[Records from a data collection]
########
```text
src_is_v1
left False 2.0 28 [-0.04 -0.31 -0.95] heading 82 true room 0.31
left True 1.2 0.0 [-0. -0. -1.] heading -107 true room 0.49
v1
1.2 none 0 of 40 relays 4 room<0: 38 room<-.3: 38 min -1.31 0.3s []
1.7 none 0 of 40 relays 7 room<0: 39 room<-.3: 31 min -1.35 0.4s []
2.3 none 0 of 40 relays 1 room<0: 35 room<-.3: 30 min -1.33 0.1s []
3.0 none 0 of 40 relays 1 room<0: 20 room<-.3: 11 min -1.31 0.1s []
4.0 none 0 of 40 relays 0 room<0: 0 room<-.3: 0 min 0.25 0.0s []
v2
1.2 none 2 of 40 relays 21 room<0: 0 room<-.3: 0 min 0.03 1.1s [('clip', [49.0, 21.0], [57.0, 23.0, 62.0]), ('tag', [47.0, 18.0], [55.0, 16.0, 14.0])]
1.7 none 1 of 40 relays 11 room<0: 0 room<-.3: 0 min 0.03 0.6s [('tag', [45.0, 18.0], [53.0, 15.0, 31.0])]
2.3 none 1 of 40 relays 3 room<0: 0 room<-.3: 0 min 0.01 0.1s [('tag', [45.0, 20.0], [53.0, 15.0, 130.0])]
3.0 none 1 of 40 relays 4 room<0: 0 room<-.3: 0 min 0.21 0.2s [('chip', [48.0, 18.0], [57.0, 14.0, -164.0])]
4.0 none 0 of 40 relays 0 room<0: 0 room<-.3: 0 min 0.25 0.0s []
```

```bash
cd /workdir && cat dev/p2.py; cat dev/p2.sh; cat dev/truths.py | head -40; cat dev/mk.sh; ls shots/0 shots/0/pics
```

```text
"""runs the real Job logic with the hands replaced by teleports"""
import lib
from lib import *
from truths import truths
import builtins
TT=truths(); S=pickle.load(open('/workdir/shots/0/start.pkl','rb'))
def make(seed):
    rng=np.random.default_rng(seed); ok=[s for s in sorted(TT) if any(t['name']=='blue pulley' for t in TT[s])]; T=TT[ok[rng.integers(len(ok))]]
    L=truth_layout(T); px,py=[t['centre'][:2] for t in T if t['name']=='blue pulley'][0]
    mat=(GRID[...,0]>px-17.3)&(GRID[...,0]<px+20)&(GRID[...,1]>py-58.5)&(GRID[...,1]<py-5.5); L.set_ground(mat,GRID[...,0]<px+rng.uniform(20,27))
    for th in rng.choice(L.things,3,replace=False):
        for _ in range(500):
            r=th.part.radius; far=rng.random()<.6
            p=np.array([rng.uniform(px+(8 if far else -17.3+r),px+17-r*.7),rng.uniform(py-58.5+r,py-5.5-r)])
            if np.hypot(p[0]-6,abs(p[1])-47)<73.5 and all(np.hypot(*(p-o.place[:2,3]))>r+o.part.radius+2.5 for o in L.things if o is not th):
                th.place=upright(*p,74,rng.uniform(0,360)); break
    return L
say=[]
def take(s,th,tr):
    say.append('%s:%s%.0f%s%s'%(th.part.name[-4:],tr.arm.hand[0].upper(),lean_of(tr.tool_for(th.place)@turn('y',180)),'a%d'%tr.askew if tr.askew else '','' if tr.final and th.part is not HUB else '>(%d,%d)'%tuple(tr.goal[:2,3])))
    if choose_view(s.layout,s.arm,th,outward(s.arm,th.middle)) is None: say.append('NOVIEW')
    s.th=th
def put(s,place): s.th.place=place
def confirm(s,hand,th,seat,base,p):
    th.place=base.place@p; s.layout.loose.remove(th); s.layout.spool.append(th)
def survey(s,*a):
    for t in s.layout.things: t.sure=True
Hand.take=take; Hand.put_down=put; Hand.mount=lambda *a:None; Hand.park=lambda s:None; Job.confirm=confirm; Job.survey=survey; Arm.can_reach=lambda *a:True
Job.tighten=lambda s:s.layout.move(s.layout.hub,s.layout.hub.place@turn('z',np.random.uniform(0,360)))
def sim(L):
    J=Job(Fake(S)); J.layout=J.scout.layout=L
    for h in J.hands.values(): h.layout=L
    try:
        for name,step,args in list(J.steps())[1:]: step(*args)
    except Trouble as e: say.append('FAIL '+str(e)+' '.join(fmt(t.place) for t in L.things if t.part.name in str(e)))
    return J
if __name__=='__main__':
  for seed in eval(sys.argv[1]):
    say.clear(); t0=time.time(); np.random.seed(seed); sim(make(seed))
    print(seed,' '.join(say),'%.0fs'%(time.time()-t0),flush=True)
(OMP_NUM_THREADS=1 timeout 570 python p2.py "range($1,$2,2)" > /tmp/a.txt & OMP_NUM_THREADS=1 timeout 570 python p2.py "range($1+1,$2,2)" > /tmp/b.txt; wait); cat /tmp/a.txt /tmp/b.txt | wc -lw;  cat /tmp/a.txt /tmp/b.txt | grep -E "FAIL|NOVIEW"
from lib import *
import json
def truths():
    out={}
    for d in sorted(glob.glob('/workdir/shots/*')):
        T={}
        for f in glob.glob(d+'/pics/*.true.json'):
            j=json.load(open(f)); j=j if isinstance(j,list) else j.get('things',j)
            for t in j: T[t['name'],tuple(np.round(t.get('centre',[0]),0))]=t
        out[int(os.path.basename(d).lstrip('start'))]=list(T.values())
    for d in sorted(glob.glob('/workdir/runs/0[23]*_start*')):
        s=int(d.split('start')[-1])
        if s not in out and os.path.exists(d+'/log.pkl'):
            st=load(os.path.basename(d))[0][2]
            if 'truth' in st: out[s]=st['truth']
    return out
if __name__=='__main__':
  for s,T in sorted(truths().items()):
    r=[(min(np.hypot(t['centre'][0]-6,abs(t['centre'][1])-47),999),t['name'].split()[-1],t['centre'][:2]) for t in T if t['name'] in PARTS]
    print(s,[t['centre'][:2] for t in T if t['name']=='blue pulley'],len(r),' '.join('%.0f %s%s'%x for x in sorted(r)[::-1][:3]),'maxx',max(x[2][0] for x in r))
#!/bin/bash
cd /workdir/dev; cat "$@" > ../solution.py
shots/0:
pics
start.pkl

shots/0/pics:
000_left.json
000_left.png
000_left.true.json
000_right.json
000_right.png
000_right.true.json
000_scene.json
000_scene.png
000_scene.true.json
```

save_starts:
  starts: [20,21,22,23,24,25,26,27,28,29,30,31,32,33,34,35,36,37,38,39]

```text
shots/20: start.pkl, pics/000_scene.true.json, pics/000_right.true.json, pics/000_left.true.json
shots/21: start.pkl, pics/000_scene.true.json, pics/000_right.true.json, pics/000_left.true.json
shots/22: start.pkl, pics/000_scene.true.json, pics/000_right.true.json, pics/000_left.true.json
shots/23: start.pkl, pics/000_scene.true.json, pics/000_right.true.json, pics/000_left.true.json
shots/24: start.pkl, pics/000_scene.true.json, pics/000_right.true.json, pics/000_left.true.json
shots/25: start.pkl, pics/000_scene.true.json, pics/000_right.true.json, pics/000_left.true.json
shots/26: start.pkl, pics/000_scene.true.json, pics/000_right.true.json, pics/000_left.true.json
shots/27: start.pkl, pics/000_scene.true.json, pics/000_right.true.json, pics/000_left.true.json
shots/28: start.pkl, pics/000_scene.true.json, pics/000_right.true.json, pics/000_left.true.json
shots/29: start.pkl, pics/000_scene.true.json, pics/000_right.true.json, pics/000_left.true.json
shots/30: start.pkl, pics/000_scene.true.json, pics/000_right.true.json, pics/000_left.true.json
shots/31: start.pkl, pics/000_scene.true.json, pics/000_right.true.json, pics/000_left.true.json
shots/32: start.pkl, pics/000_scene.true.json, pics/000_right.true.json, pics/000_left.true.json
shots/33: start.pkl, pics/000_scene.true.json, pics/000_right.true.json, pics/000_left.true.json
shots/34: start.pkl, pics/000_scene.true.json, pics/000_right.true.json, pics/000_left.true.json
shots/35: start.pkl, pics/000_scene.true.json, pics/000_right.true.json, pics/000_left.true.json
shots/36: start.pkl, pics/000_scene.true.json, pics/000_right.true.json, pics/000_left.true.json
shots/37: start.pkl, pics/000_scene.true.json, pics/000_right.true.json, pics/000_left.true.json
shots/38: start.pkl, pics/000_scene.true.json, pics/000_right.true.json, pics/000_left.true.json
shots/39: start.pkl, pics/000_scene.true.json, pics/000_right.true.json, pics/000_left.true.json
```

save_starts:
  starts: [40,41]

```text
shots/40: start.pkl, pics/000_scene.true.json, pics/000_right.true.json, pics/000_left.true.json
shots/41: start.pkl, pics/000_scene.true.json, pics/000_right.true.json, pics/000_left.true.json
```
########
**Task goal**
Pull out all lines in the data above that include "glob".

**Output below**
    for d in sorted(glob.glob('/workdir/shots/*')):
        for f in glob.glob(d+'/pics/*.true.json'):
    for d in sorted(glob.glob('/workdir/runs/0[23]*_start*')):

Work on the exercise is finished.